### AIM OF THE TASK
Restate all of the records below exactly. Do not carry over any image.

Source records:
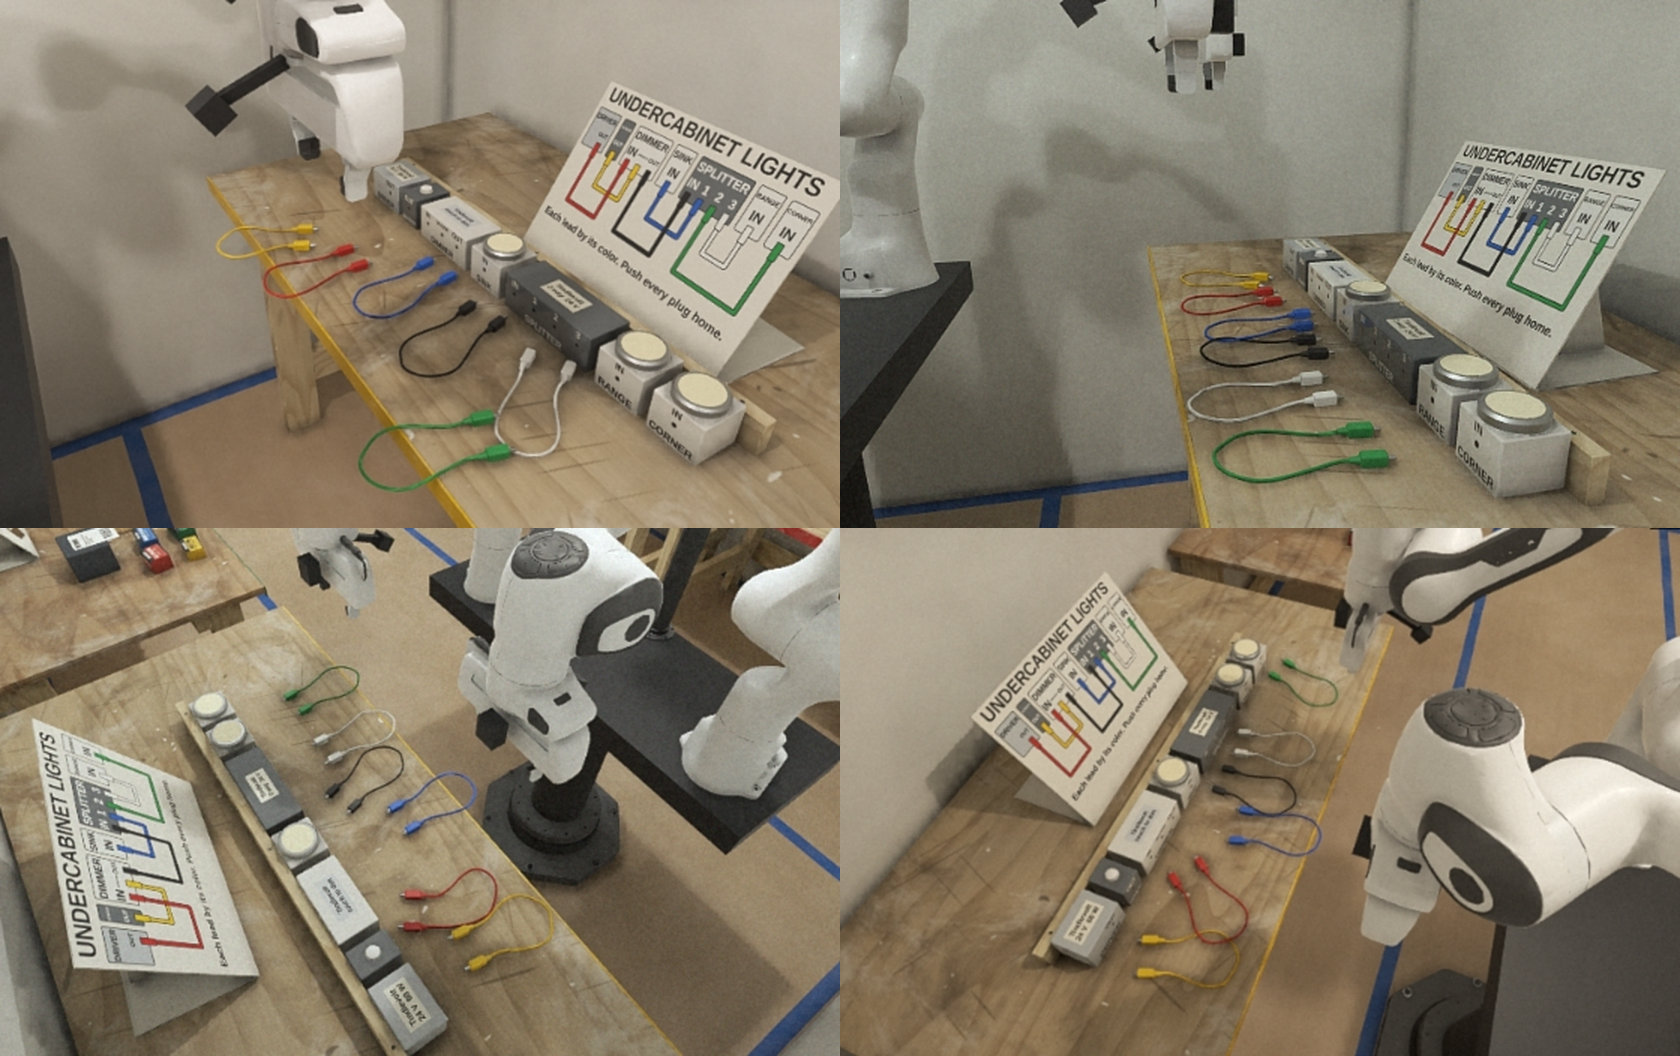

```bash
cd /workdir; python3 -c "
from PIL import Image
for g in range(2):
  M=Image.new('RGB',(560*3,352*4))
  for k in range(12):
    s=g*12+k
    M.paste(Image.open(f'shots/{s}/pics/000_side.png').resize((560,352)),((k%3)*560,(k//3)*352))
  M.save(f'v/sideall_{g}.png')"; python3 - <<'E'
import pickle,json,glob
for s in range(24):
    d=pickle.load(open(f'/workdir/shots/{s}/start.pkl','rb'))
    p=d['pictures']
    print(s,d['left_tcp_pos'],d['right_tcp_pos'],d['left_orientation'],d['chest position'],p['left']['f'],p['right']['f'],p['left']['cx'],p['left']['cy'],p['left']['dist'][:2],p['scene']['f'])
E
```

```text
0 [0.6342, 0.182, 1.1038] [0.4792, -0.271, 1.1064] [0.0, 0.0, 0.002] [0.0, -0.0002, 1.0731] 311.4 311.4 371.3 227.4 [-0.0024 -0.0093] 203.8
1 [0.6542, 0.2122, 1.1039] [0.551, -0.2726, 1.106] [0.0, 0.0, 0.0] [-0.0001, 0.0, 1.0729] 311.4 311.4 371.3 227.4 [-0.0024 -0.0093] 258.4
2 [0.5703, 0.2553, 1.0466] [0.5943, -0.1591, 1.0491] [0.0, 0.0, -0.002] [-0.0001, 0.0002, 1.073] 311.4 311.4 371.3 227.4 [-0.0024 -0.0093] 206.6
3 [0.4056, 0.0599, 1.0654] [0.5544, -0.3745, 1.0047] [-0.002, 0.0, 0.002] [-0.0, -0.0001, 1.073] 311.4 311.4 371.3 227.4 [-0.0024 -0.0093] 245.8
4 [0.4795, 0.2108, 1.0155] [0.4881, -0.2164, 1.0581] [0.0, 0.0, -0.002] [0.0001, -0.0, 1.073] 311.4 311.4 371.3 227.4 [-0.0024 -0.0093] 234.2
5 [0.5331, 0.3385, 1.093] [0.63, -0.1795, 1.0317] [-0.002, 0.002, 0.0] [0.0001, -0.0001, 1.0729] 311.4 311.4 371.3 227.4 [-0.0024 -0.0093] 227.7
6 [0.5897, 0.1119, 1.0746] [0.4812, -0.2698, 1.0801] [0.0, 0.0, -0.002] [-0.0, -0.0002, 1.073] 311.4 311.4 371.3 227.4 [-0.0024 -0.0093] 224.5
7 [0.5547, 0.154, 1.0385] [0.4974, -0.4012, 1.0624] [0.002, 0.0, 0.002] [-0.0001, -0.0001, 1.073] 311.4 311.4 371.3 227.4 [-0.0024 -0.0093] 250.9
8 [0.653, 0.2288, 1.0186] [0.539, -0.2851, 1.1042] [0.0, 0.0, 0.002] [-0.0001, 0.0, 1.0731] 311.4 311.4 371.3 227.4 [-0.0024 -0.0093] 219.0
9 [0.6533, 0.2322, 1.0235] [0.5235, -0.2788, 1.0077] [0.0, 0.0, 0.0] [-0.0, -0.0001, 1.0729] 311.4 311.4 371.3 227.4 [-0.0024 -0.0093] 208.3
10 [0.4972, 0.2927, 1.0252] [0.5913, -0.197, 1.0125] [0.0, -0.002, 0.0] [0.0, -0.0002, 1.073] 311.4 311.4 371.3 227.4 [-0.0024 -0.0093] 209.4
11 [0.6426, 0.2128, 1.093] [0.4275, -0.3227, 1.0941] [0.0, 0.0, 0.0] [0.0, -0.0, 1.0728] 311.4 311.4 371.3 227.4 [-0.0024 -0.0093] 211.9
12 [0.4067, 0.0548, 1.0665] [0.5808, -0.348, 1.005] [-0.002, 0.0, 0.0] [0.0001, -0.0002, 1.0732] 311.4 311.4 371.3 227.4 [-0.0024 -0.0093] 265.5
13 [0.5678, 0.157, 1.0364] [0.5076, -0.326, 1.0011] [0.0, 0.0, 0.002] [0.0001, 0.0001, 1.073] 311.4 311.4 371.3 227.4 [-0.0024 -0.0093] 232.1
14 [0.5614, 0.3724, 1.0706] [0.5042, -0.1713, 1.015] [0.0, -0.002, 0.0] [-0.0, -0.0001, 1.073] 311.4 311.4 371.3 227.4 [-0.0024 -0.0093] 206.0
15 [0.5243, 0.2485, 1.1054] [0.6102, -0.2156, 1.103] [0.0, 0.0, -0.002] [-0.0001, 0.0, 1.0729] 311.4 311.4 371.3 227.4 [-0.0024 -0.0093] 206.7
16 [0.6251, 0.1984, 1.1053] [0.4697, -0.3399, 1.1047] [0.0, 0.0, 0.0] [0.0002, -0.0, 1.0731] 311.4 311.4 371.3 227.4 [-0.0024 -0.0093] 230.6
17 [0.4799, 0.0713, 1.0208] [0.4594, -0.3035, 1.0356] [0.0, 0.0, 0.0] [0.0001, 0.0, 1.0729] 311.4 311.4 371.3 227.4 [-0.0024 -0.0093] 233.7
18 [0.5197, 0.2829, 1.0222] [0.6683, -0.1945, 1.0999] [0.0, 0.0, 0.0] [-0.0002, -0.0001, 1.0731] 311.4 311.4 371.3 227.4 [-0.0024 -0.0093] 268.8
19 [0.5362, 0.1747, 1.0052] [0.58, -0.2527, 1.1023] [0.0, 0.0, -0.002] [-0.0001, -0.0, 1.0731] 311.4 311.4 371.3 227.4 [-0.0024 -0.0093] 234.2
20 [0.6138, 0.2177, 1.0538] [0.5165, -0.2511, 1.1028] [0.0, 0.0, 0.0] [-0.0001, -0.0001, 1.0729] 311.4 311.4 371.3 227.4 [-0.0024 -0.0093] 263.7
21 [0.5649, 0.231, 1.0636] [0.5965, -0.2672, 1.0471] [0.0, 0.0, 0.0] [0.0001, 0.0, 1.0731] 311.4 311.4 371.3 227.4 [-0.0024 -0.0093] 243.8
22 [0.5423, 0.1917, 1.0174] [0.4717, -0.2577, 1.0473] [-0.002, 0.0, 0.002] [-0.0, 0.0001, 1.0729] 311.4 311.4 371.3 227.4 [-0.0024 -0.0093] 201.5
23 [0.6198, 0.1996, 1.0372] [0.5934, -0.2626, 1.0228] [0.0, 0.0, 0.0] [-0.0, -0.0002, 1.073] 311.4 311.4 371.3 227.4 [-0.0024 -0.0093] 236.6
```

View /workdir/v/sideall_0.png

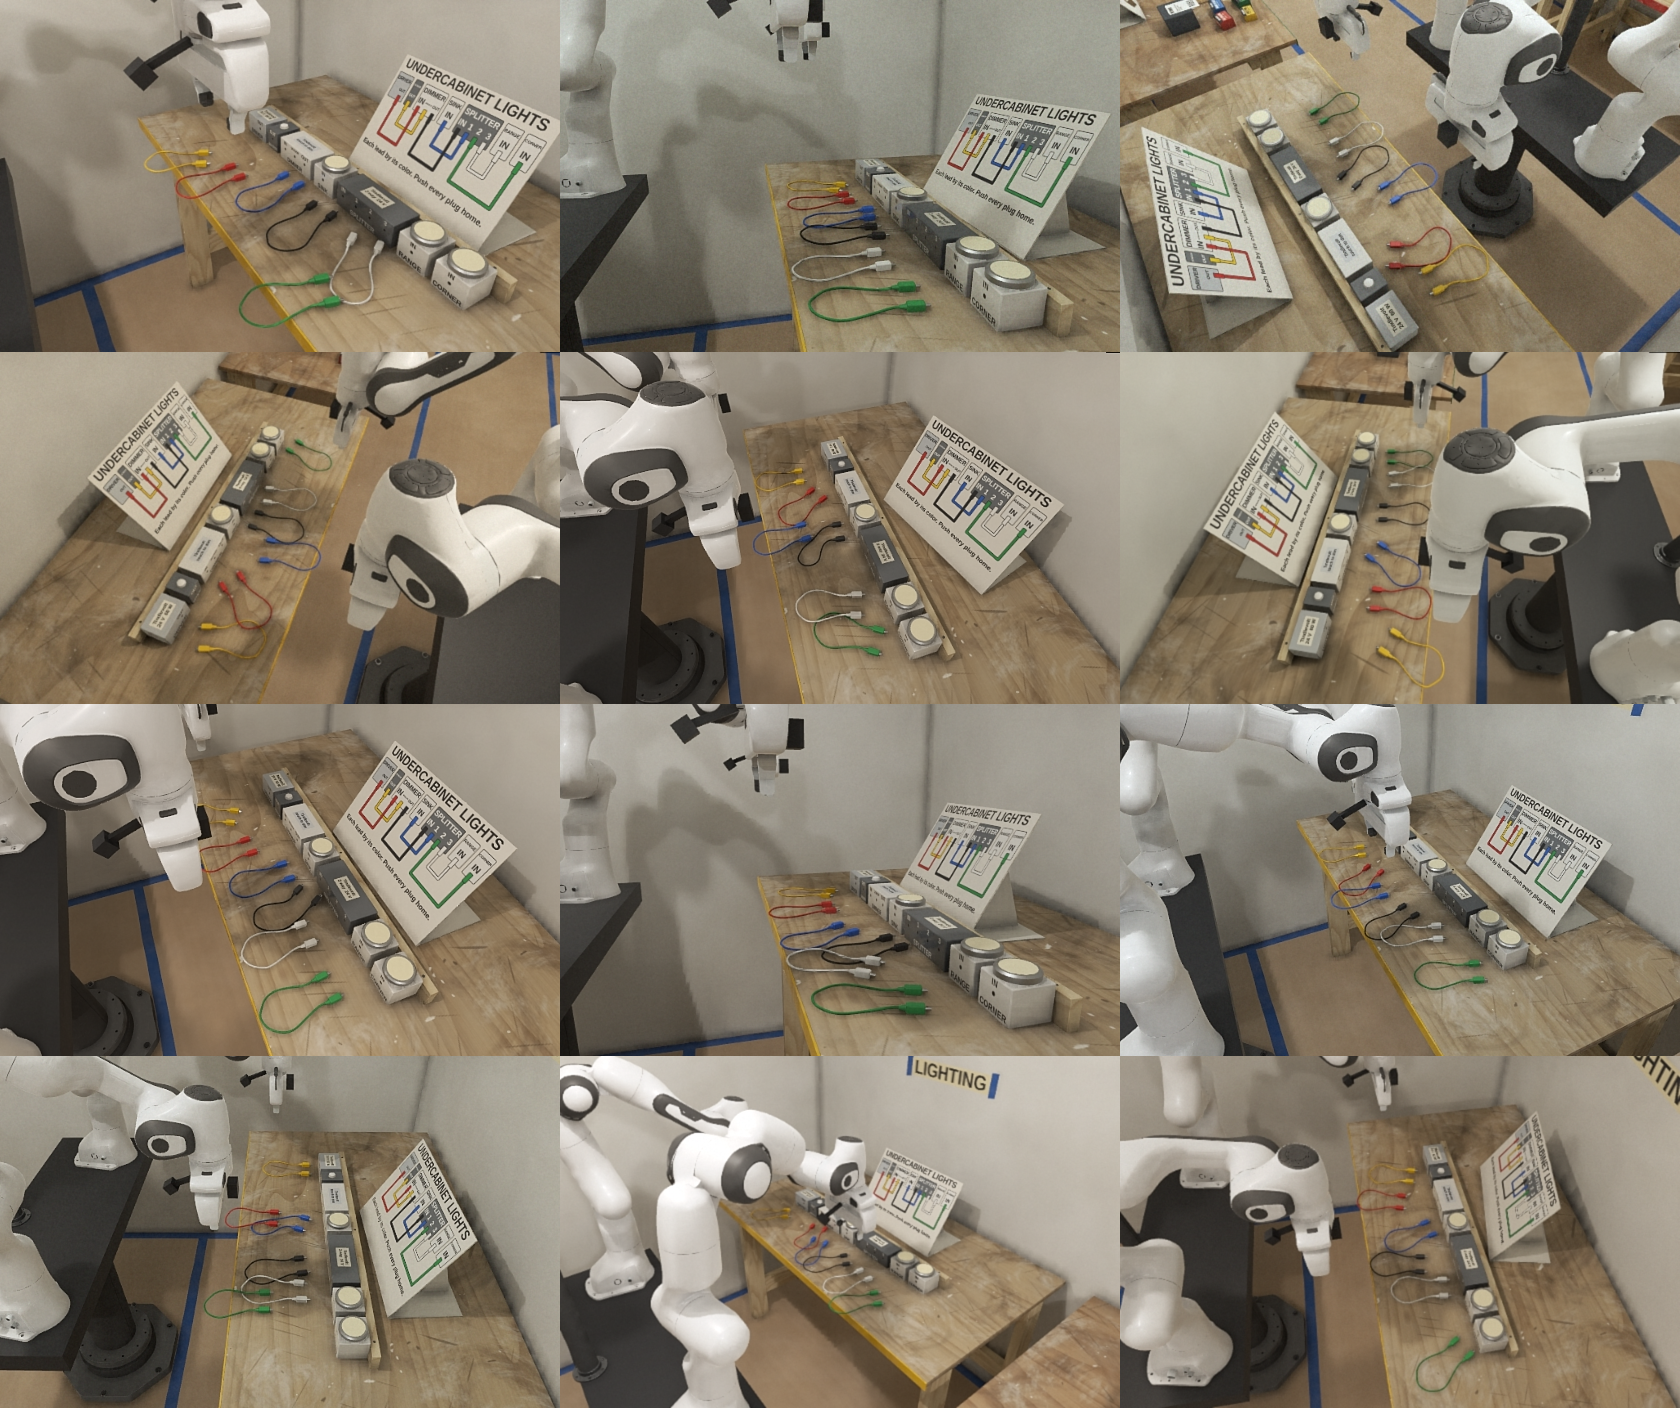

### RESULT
```bash
cd /workdir; python3 -c "
from PIL import Image
for g in range(2):
  M=Image.new('RGB',(560*3,352*4))
  for k in range(12):
    s=g*12+k
    M.paste(Image.open(f'shots/{s}/pics/000_side.png').resize((560,352)),((k%3)*560,(k//3)*352))
  M.save(f'v/sideall_{g}.png')"; python3 - <<'E'
import pickle,json,glob
for s in range(24):
    d=pickle.load(open(f'/workdir/shots/{s}/start.pkl','rb'))
    p=d['pictures']
    print(s,d['left_tcp_pos'],d['right_tcp_pos'],d['left_orientation'],d['chest position'],p['left']['f'],p['right']['f'],p['left']['cx'],p['left']['cy'],p['left']['dist'][:2],p['scene']['f'])
E
```

```text
0 [0.6342, 0.182, 1.1038] [0.4792, -0.271, 1.1064] [0.0, 0.0, 0.002] [0.0, -0.0002, 1.0731] 311.4 311.4 371.3 227.4 [-0.0024 -0.0093] 203.8
1 [0.6542, 0.2122, 1.1039] [0.551, -0.2726, 1.106] [0.0, 0.0, 0.0] [-0.0001, 0.0, 1.0729] 311.4 311.4 371.3 227.4 [-0.0024 -0.0093] 258.4
2 [0.5703, 0.2553, 1.0466] [0.5943, -0.1591, 1.0491] [0.0, 0.0, -0.002] [-0.0001, 0.0002, 1.073] 311.4 311.4 371.3 227.4 [-0.0024 -0.0093] 206.6
3 [0.4056, 0.0599, 1.0654] [0.5544, -0.3745, 1.0047] [-0.002, 0.0, 0.002] [-0.0, -0.0001, 1.073] 311.4 311.4 371.3 227.4 [-0.0024 -0.0093] 245.8
4 [0.4795, 0.2108, 1.0155] [0.4881, -0.2164, 1.0581] [0.0, 0.0, -0.002] [0.0001, -0.0, 1.073] 311.4 311.4 371.3 227.4 [-0.0024 -0.0093] 234.2
5 [0.5331, 0.3385, 1.093] [0.63, -0.1795, 1.0317] [-0.002, 0.002, 0.0] [0.0001, -0.0001, 1.0729] 311.4 311.4 371.3 227.4 [-0.0024 -0.0093] 227.7
6 [0.5897, 0.1119, 1.0746] [0.4812, -0.2698, 1.0801] [0.0, 0.0, -0.002] [-0.0, -0.0002, 1.073] 311.4 311.4 371.3 227.4 [-0.0024 -0.0093] 224.5
7 [0.5547, 0.154, 1.0385] [0.4974, -0.4012, 1.0624] [0.002, 0.0, 0.002] [-0.0001, -0.0001, 1.073] 311.4 311.4 371.3 227.4 [-0.0024 -0.0093] 250.9
8 [0.653, 0.2288, 1.0186] [0.539, -0.2851, 1.1042] [0.0, 0.0, 0.002] [-0.0001, 0.0, 1.0731] 311.4 311.4 371.3 227.4 [-0.0024 -0.0093] 219.0
9 [0.6533, 0.2322, 1.0235] [0.5235, -0.2788, 1.0077] [0.0, 0.0, 0.0] [-0.0, -0.0001, 1.0729] 311.4 311.4 371.3 227.4 [-0.0024 -0.0093] 208.3
10 [0.4972, 0.2927, 1.0252] [0.5913, -0.197, 1.0125] [0.0, -0.002, 0.0] [0.0, -0.0002, 1.073] 311.4 311.4 371.3 227.4 [-0.0024 -0.0093] 209.4
11 [0.6426, 0.2128, 1.093] [0.4275, -0.3227, 1.0941] [0.0, 0.0, 0.0] [0.0, -0.0, 1.0728] 311.4 311.4 371.3 227.4 [-0.0024 -0.0093] 211.9
12 [0.4067, 0.0548, 1.0665] [0.5808, -0.348, 1.005] [-0.002, 0.0, 0.0] [0.0001, -0.0002, 1.0732] 311.4 311.4 371.3 227.4 [-0.0024 -0.0093] 265.5
13 [0.5678, 0.157, 1.0364] [0.5076, -0.326, 1.0011] [0.0, 0.0, 0.002] [0.0001, 0.0001, 1.073] 311.4 311.4 371.3 227.4 [-0.0024 -0.0093] 232.1
14 [0.5614, 0.3724, 1.0706] [0.5042, -0.1713, 1.015] [0.0, -0.002, 0.0] [-0.0, -0.0001, 1.073] 311.4 311.4 371.3 227.4 [-0.0024 -0.0093] 206.0
15 [0.5243, 0.2485, 1.1054] [0.6102, -0.2156, 1.103] [0.0, 0.0, -0.002] [-0.0001, 0.0, 1.0729] 311.4 311.4 371.3 227.4 [-0.0024 -0.0093] 206.7
16 [0.6251, 0.1984, 1.1053] [0.4697, -0.3399, 1.1047] [0.0, 0.0, 0.0] [0.0002, -0.0, 1.0731] 311.4 311.4 371.3 227.4 [-0.0024 -0.0093] 230.6
17 [0.4799, 0.0713, 1.0208] [0.4594, -0.3035, 1.0356] [0.0, 0.0, 0.0] [0.0001, 0.0, 1.0729] 311.4 311.4 371.3 227.4 [-0.0024 -0.0093] 233.7
18 [0.5197, 0.2829, 1.0222] [0.6683, -0.1945, 1.0999] [0.0, 0.0, 0.0] [-0.0002, -0.0001, 1.0731] 311.4 311.4 371.3 227.4 [-0.0024 -0.0093] 268.8
19 [0.5362, 0.1747, 1.0052] [0.58, -0.2527, 1.1023] [0.0, 0.0, -0.002] [-0.0001, -0.0, 1.0731] 311.4 311.4 371.3 227.4 [-0.0024 -0.0093] 234.2
20 [0.6138, 0.2177, 1.0538] [0.5165, -0.2511, 1.1028] [0.0, 0.0, 0.0] [-0.0001, -0.0001, 1.0729] 311.4 311.4 371.3 227.4 [-0.0024 -0.0093] 263.7
21 [0.5649, 0.231, 1.0636] [0.5965, -0.2672, 1.0471] [0.0, 0.0, 0.0] [0.0001, 0.0, 1.0731] 311.4 311.4 371.3 227.4 [-0.0024 -0.0093] 243.8
22 [0.5423, 0.1917, 1.0174] [0.4717, -0.2577, 1.0473] [-0.002, 0.0, 0.002] [-0.0, 0.0001, 1.0729] 311.4 311.4 371.3 227.4 [-0.0024 -0.0093] 201.5
23 [0.6198, 0.1996, 1.0372] [0.5934, -0.2626, 1.0228] [0.0, 0.0, 0.0] [-0.0, -0.0002, 1.073] 311.4 311.4 371.3 227.4 [-0.0024 -0.0093] 236.6
```

View /workdir/v/sideall_0.png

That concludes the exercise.